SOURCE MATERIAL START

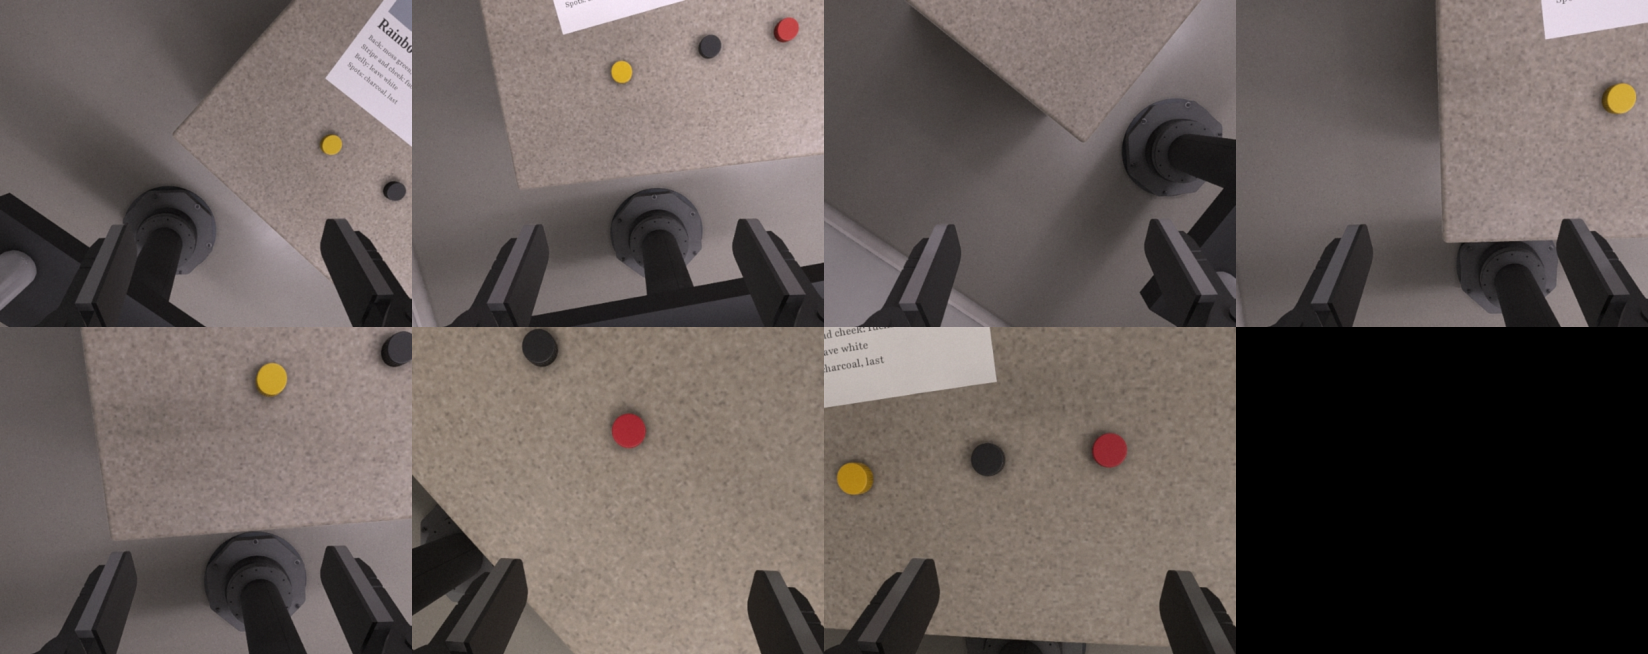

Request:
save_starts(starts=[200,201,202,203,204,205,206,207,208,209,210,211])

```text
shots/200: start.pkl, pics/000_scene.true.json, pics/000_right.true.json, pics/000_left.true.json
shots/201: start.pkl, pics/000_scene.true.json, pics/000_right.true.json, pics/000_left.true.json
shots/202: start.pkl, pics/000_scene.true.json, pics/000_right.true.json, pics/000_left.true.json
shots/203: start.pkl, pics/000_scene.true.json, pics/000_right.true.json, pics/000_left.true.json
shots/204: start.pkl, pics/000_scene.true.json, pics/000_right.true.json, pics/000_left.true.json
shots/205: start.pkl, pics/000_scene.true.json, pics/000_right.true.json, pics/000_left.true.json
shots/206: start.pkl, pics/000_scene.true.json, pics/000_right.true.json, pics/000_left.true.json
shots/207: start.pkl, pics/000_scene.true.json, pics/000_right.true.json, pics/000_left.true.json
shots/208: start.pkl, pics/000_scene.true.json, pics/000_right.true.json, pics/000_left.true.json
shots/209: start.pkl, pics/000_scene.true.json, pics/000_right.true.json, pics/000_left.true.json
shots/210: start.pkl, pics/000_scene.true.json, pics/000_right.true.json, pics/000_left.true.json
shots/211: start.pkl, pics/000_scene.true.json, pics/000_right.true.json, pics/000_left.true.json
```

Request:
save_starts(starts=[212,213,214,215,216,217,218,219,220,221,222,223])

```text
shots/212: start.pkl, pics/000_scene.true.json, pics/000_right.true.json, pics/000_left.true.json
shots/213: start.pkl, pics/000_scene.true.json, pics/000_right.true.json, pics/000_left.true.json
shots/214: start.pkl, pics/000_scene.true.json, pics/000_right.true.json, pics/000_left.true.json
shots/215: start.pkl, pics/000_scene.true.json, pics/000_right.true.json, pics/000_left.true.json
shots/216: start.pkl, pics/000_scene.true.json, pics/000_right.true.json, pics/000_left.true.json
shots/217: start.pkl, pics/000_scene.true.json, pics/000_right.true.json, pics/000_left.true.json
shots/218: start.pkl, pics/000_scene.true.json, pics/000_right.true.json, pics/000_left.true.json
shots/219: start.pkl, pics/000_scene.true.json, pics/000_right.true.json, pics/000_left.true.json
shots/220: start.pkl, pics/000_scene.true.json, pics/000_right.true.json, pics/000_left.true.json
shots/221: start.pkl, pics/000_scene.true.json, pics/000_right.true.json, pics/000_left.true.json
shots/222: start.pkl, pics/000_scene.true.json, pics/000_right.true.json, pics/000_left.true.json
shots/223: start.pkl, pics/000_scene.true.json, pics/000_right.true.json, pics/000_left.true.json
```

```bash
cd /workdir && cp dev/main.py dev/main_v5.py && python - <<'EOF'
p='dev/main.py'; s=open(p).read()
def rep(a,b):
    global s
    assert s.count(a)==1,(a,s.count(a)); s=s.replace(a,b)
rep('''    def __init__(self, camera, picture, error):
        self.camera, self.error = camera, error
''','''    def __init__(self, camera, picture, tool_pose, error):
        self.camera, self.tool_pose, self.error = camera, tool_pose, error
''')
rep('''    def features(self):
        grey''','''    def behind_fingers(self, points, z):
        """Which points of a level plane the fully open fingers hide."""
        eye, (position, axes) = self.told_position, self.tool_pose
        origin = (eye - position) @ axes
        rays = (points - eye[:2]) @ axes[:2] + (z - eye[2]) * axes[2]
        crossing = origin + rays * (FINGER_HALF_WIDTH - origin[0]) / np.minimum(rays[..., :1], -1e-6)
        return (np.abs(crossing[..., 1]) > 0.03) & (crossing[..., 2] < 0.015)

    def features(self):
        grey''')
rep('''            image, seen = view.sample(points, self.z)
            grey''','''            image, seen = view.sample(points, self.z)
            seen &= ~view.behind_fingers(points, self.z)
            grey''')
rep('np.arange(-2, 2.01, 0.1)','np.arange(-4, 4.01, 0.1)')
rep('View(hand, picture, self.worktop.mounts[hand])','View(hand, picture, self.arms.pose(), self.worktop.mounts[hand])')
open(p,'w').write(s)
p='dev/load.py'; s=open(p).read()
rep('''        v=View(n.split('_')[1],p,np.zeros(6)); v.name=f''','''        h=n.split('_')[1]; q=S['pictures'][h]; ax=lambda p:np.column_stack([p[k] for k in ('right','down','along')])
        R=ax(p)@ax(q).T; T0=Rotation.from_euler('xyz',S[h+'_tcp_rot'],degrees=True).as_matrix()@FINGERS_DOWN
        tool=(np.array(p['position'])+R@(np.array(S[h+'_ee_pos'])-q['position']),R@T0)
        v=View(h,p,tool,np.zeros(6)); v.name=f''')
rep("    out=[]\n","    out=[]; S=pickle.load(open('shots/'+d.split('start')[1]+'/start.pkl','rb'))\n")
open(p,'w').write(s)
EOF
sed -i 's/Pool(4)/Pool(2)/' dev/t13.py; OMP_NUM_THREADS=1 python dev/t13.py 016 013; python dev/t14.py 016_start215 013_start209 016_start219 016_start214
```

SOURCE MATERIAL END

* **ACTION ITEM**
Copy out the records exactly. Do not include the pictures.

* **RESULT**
Request:
save_starts(starts=[200,201,202,203,204,205,206,207,208,209,210,211])

```text
shots/200: start.pkl, pics/000_scene.true.json, pics/000_right.true.json, pics/000_left.true.json
shots/201: start.pkl, pics/000_scene.true.json, pics/000_right.true.json, pics/000_left.true.json
shots/202: start.pkl, pics/000_scene.true.json, pics/000_right.true.json, pics/000_left.true.json
shots/203: start.pkl, pics/000_scene.true.json, pics/000_right.true.json, pics/000_left.true.json
shots/204: start.pkl, pics/000_scene.true.json, pics/000_right.true.json, pics/000_left.true.json
shots/205: start.pkl, pics/000_scene.true.json, pics/000_right.true.json, pics/000_left.true.json
shots/206: start.pkl, pics/000_scene.true.json, pics/000_right.true.json, pics/000_left.true.json
shots/207: start.pkl, pics/000_scene.true.json, pics/000_right.true.json, pics/000_left.true.json
shots/208: start.pkl, pics/000_scene.true.json, pics/000_right.true.json, pics/000_left.true.json
shots/209: start.pkl, pics/000_scene.true.json, pics/000_right.true.json, pics/000_left.true.json
shots/210: start.pkl, pics/000_scene.true.json, pics/000_right.true.json, pics/000_left.true.json
shots/211: start.pkl, pics/000_scene.true.json, pics/000_right.true.json, pics/000_left.true.json
```

Request:
save_starts(starts=[212,213,214,215,216,217,218,219,220,221,222,223])

```text
shots/212: start.pkl, pics/000_scene.true.json, pics/000_right.true.json, pics/000_left.true.json
shots/213: start.pkl, pics/000_scene.true.json, pics/000_right.true.json, pics/000_left.true.json
shots/214: start.pkl, pics/000_scene.true.json, pics/000_right.true.json, pics/000_left.true.json
shots/215: start.pkl, pics/000_scene.true.json, pics/000_right.true.json, pics/000_left.true.json
shots/216: start.pkl, pics/000_scene.true.json, pics/000_right.true.json, pics/000_left.true.json
shots/217: start.pkl, pics/000_scene.true.json, pics/000_right.true.json, pics/000_left.true.json
shots/218: start.pkl, pics/000_scene.true.json, pics/000_right.true.json, pics/000_left.true.json
shots/219: start.pkl, pics/000_scene.true.json, pics/000_right.true.json, pics/000_left.true.json
shots/220: start.pkl, pics/000_scene.true.json, pics/000_right.true.json, pics/000_left.true.json
shots/221: start.pkl, pics/000_scene.true.json, pics/000_right.true.json, pics/000_left.true.json
shots/222: start.pkl, pics/000_scene.true.json, pics/000_right.true.json, pics/000_left.true.json
shots/223: start.pkl, pics/000_scene.true.json, pics/000_right.true.json, pics/000_left.true.json
```

```bash
cd /workdir && cp dev/main.py dev/main_v5.py && python - <<'EOF'
p='dev/main.py'; s=open(p).read()
def rep(a,b):
    global s
    assert s.count(a)==1,(a,s.count(a)); s=s.replace(a,b)
rep('''    def __init__(self, camera, picture, error):
        self.camera, self.error = camera, error
''','''    def __init__(self, camera, picture, tool_pose, error):
        self.camera, self.tool_pose, self.error = camera, tool_pose, error
''')
rep('''    def features(self):
        grey''','''    def behind_fingers(self, points, z):
        """Which points of a level plane the fully open fingers hide."""
        eye, (position, axes) = self.told_position, self.tool_pose
        origin = (eye - position) @ axes
        rays = (points - eye[:2]) @ axes[:2] + (z - eye[2]) * axes[2]
        crossing = origin + rays * (FINGER_HALF_WIDTH - origin[0]) / np.minimum(rays[..., :1], -1e-6)
        return (np.abs(crossing[..., 1]) > 0.03) & (crossing[..., 2] < 0.015)

    def features(self):
        grey''')
rep('''            image, seen = view.sample(points, self.z)
            grey''','''            image, seen = view.sample(points, self.z)
            seen &= ~view.behind_fingers(points, self.z)
            grey''')
rep('np.arange(-2, 2.01, 0.1)','np.arange(-4, 4.01, 0.1)')
rep('View(hand, picture, self.worktop.mounts[hand])','View(hand, picture, self.arms.pose(), self.worktop.mounts[hand])')
open(p,'w').write(s)
p='dev/load.py'; s=open(p).read()
rep('''        v=View(n.split('_')[1],p,np.zeros(6)); v.name=f''','''        h=n.split('_')[1]; q=S['pictures'][h]; ax=lambda p:np.column_stack([p[k] for k in ('right','down','along')])
        R=ax(p)@ax(q).T; T0=Rotation.from_euler('xyz',S[h+'_tcp_rot'],degrees=True).as_matrix()@FINGERS_DOWN
        tool=(np.array(p['position'])+R@(np.array(S[h+'_ee_pos'])-q['position']),R@T0)
        v=View(h,p,tool,np.zeros(6)); v.name=f''')
rep("    out=[]\n","    out=[]; S=pickle.load(open('shots/'+d.split('start')[1]+'/start.pkl','rb'))\n")
open(p,'w').write(s)
EOF
sed -i 's/Pool(4)/Pool(2)/' dev/t13.py; OMP_NUM_THREADS=1 python dev/t13.py 016 013; python dev/t14.py 016_start215 013_start209 016_start219 016_start214
```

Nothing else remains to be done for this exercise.